Delicious Wild Mushroom Pie with Flaky Parmesan Crust: Your Ultimate Savory Baking Guide
While my culinary journey often leads me down the delightful path of sweet desserts – a weakness I freely admit – every now and then, a savory creation captures my imagination so completely that I simply must bring it to life. This Wild Mushroom Pie with Parmesan Crust is precisely one of those irresistible dreams. For months, the idea of a rich, earthy mushroom filling enveloped in a golden, cheesy, flaky crust lingered in my thoughts, a comforting counterpoint to my usual sugary pursuits. It was a vision born shortly after a particularly indulgent Thanksgiving, filled with various sweet pies, sparking a desire to explore the savory side of pie-making with equal passion and creativity.
The Irresistible Allure of a Homemade Savory Pie
There’s something uniquely satisfying about a savory pie. It embodies comfort, heartiness, and elegance all at once. Unlike their sweet counterparts, savory pies, especially one as robust as this Wild Mushroom Pie, offer a complete meal experience. They are perfect for a cozy dinner, a sophisticated lunch, or even a delightful brunch. This particular recipe stands out because it marries the earthy depth of a carefully selected mushroom medley with the sharp, salty notes of Parmesan cheese baked directly into the crust, creating an unparalleled flavor and texture combination that will captivate even the most devoted sweet-tooth. The aroma alone, as the garlic, mushrooms, and fresh herbs meld together and fill your kitchen during the baking process, is almost as rewarding as the first bite.
Crafting the Perfect Flaky Parmesan-Infused Pie Crust
The foundation of any great pie is its crust, and for this Wild Mushroom Pie, we’re elevating it to new heights with a Parmesan-infused, perfectly flaky butter crust.
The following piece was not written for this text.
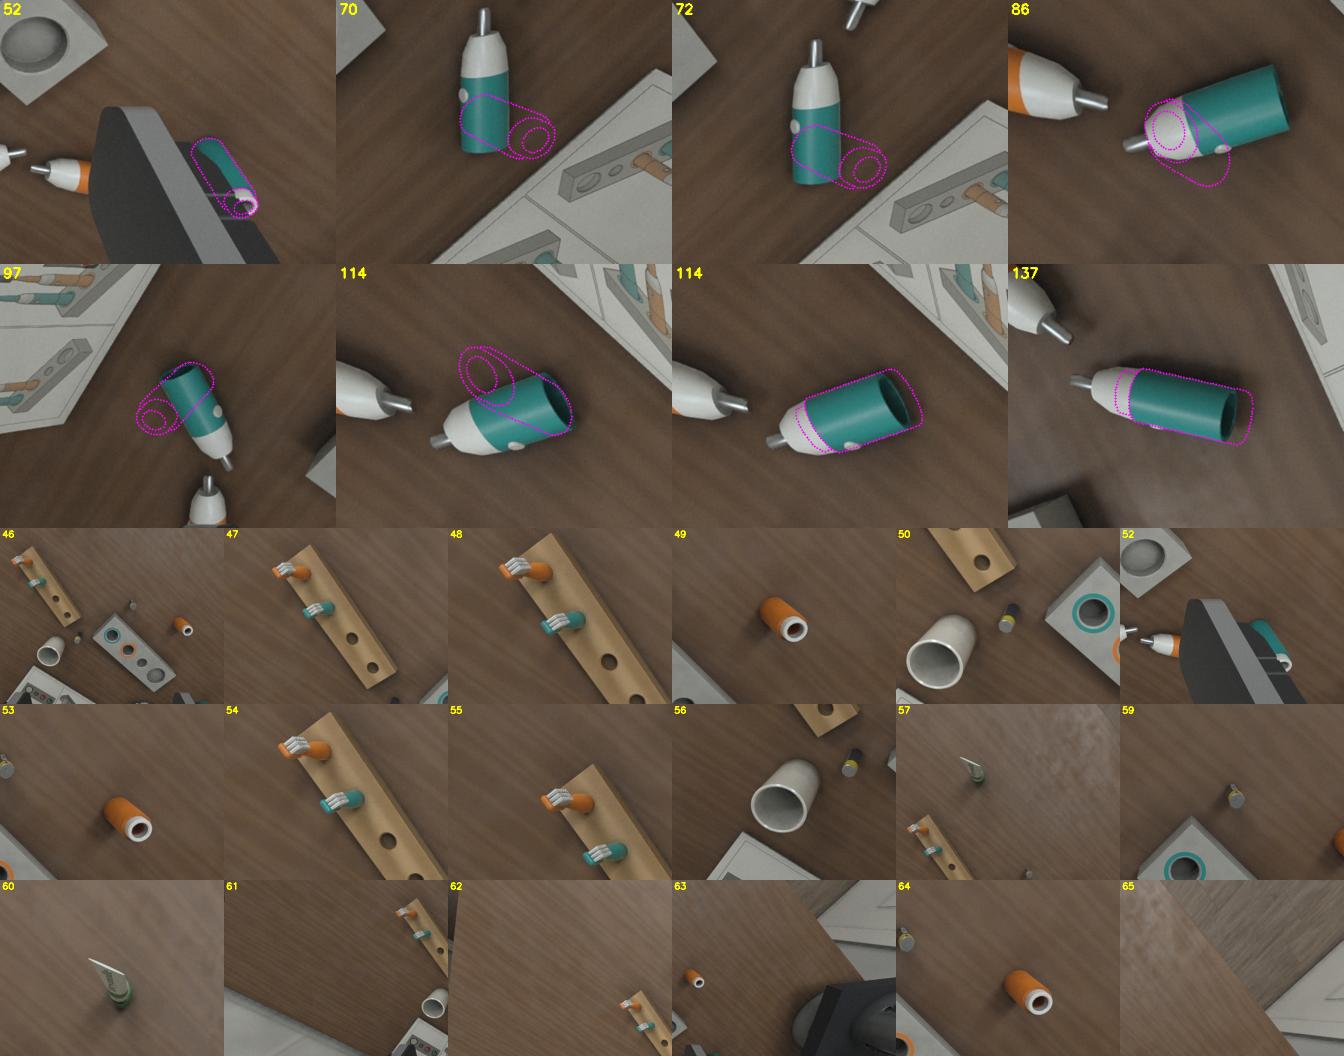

The secret to an exceptional crust lies in using cold butter and working it quickly into the flour, creating those glorious pockets of butter that expand into layers of flaky goodness as they bake. Adding finely grated Parmesan cheese to the dough introduces a wonderful depth of umami and a subtle crispness that complements the rich filling beautifully. This isn’t just a container for the filling; it’s an integral part of the pie’s flavor profile, offering a salty, savory counterpoint to the tender mushrooms and aromatic herbs. If you’ve ever been intimidated by homemade pie crusts, rest assured that our detailed instructions, along with a helpful external tutorial, will guide you to success.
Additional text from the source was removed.